Fisher answered all of my questions fully and was adamant in insisting that, contrary to what Rabbi Epstein told me, the rabbi never confronted him with David Benkof’s allegations 17 years ago.
“At this stage in my life, I would tell you if that was true,” Fisher said, asserting that the rabbi was trying to cover his tracks.
Apprised of Fisher’s confession, Rabbi Steven Wernick, CEO of USCJ, issued a statement to The Jewish Week on Monday: “We are devastated to learn that incidents of this nature took place, and that USY members were victimized,” the statement said.
“Current USCJ leadership has been proactive in aggressively and honestly responding to incidents that took place three decades ago and we offer our support to the victims, and acknowledge their pain.” The statement went on to say that USCJ “cannot be considered responsible for the actions or policies of those who administered USY programming more than a quarter of a century ago.

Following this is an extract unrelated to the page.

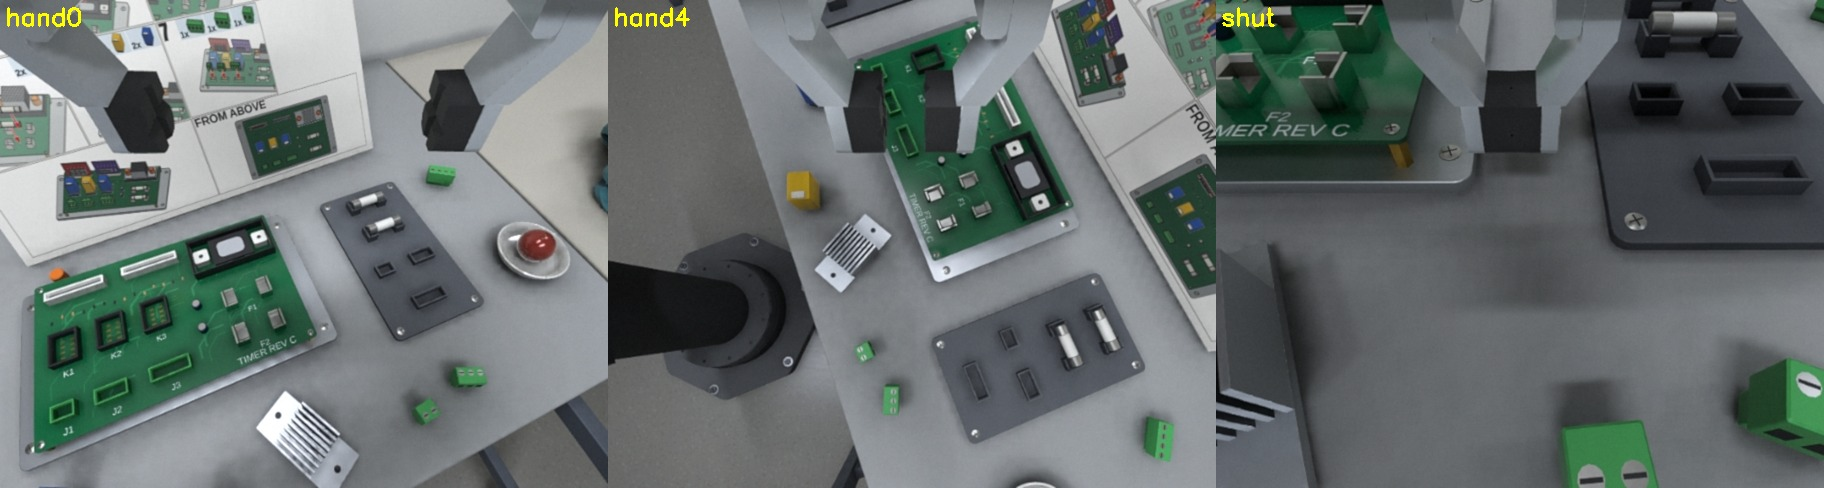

What must be clearly understood is that this former employee has not worked for USCJ or USY since 2002 and is no longer involved with the organization in any way.”
As to David Benkof’s complaint that USY’s hotline should be managed by a third party, Rabbi Wernick said he understood the argument but that “our team has been dealing with it thoroughly and transparently.”
Regarding the particular case that prompted the hotline, the rabbi revealed that in light of allegations “made against Jules Gutin,” USY’s former longtime director and in recent years a tour guide for Conservative movement trips to Poland, “we have decided to sever our relationship with him.”
Both Benkof and Ben said the current wave of calling out sexual misconduct had an effect on them and that their primary goal in speaking out was to help ensure that Fisher, and others like him, not come in contact with minors anymore.
“I have four kids and I want them to be aware,” said Ben. “It’s our job to protect them.”